I looked like that, I guess, though I never really felt like part of the tribe. Maybe it was my age, the timing of being at the tail end of the baby boom. I remember going to see Hair at the Curran Theater in San Francisco in 1969 with other members of my high school drama club. Before the show I ducked into a head shop at the foot of Haight Street with Nancy Lardner. We were admiring the drug paraphernalia beneath the counter when she became aware of the weekend hippie ogling her in the doorway. 

“Far out,” said the guy. He wore a turtle neck and a pendant and had his two extra inches of hair combed down over his forehead. “I can dig it.” He was practically licking his lips looking at Nancy. 

“That guy is giving me the creeps,” she said as we left, and if we had ventured up into the Haight-Ashbury we would have seen more signs of the dying scene: hard drugs were replacing the free acid, teenage runaways were the prey of chicken hawks. 

Some of us already thought the musical was kind of square then, with the cardboard cutouts of parents the kids used for target practice and the kind of boring trip scene that makes up most of the second act. But then, as now, there were moments like sparks, especially the finale when the doomed Claude, headed for Vietnam, sings the opening lines of the big finale, “The Flesh Failures (Let the Sunshine In).” It’s chilling still and the revival manages to cut through ages of irony and get back to the heart of youth’s eternal questioning. 

I was struck by another irony: my parents willing sacrifice to a greater cause, a just war, and our generation’s sense of being sacrificed for an unjust war. But there wasn’t time to explain that to my kids. My son left at intermission to go to a party, and my daughter fell asleep. Outside the theater they were selling official Hair bandanas, fifteen bucks a pop. You could use one to wipe your eyes.

Be here later

My son and I went to MOMA yesterday to take in Monet’s Water Lilies, or dive in I should say. The 40-foot wide triptych (which I vividly recalled from the last time they did this show) is the kind of canvas you can disappear into and many of the museum’s members seated before it appeared to be quite lost. 

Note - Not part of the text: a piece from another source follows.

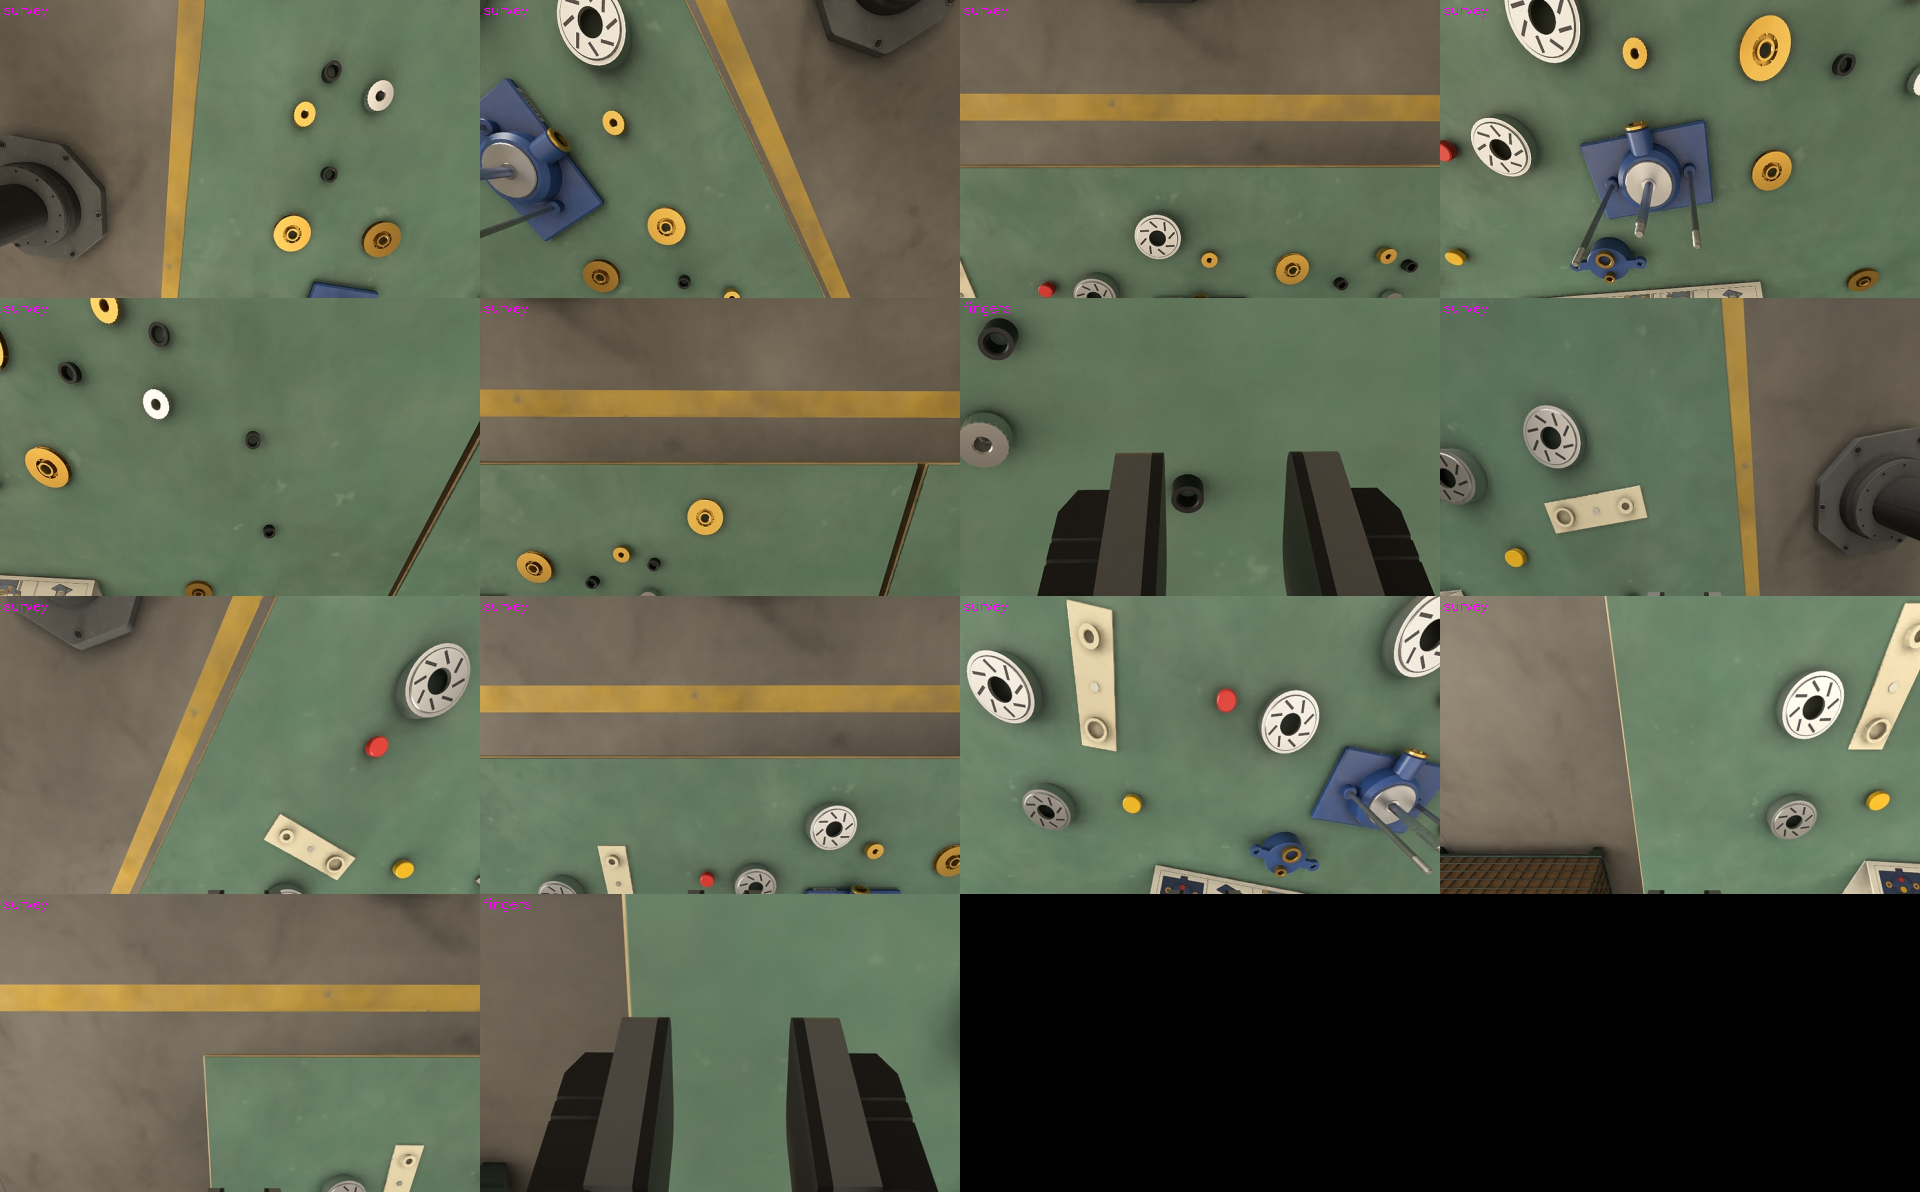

We then took a stroll though some of MOMA’s permanent collection, and hence a history of modern art (Pollock, Rothko, Rauschenberg, Warhol) — sort of a downward arc for me. By the time we got to the seventies I found myself thinking of food, and I’m happy to report that the cafe on the second floor (thanks to Danny Meyer) has the best grub of any museum I’ve ever visited. The absence of surly servers was disorienting, though. 

Even more discombobulating was the way a number of visitors now experience museums: through their iPhones. My son was taking pictures of different paintings that struck his fancy (one of Jasper John’s flags, Picasso’s Charnel House) but soon I realized half the people there were doing the same thing — and quickly. Stop, point, click, move on. And a number of them took pictures of the wall text too, the better to later read up on what they couldn’t stop to savor.

Huh? To me the great joy of going to look at paintings lies in just that. It’s one thing to read about Pollock, or see a movie about him, and something else altogether to stand before one of those massive drip paintings and get some sense of the action and emotion that went into making them. if you want little images of art you can find them online, better than anything you can capture with your phone. For a lot of people it seems to be a way of charting their existence, a sort of Kilroy-was-here approach to art and life. Maybe they’re making some sort of statement, like Banksy — some sort of massive prank, a work of art in itself. The upside is that it leaves me more time to linger.